Percebe-se que as manifestações clínicas têm correlação com os níveis hormonais apresentados por cada caso. Os sintomas de taquicardia e ansiedade, por exemplo, são mais evidentes em pacientes jovens e que apresentem bócios volumosos. A perda de peso também é um sintoma frequente, porém, no caso de pacientes mais jovens, podendo ocorrer ganho ponderal devido ao aumento de apetite. Nas pessoas idosas, há maior predominância dos sintomas cardiopulmonares, tais como a taquicardia, a fibrilação atrial, o edema e a dispneia.

Tratamentos para o hipertireoidismo

A escolha do melhor tratamento para o quadro de hipertireoidismo deverá ser feita após uma avaliação sobre as causas da doença, a idade do paciente, sua condição física, assim como as diversas informações sobre o problema. Na presença de algum dos sintomas relacionados acima, deve-se buscar um diagnóstico com um médico endocrinologista que irá definir o tratamento mais adequado.

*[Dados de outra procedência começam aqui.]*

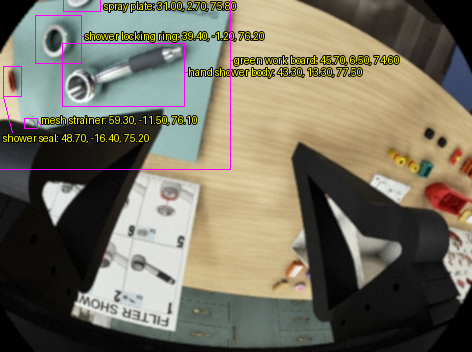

Veja, a seguir, os principais tratamentos do hipertireoidismo:

  • Uso de medicamentos antitireoidianos:

Estes medicamentos ajudam a reduzir a produção dos hormônios da tireoide. Os dois medicamentos antitireoidianos mais conhecidos são o metimazol e o propiltiouracil que bloqueia a conversão do hormônio T4 para o hormônio T3 que é mais ativo metabolicamente. Existem alguns riscos no uso destes medicamentos como a supressão ocasional na produção de glóbulos brancos do sangue pela medula óssea, prejudicando o sistema imunológico;

  • Uso de betabloqueadores:

Os betabloqueadores são utilizados somente para auxiliar no alívio dos sintomas, pois não influenciam na produção dos hormônios da glândula tireoide. O propranolol é um dos mais utilizados, auxiliando na redução da pressão arterial e controlando alguns sintomas como tremores, ansiedade e taquicardia;

  • Uso de iodo radioativo:

O tratamento com iodo radioativo produz inicialmente uma tireoidite intensa, seguida por progressiva atrofia glandular, resultando na destruição da capacidade de síntese da glândula tireoide. Este tratamento é bastante indicado para os casos de hipertireoidismo causados por doença de Graves. A maior questão deste tipo de tratamento é que o paciente precisará tomar comprimidos de hormônio tireoidianos para o resto da vida, mantendo, assim, os níveis normais;

  • Remoção cirúrgica da tireoide:

Outro tratamento pode ser a remoção da tireoide por cirurgia, porém, este caso só é indicado quando outros tratamentos como o uso de medicamentos, por exemplo, não funcionarem.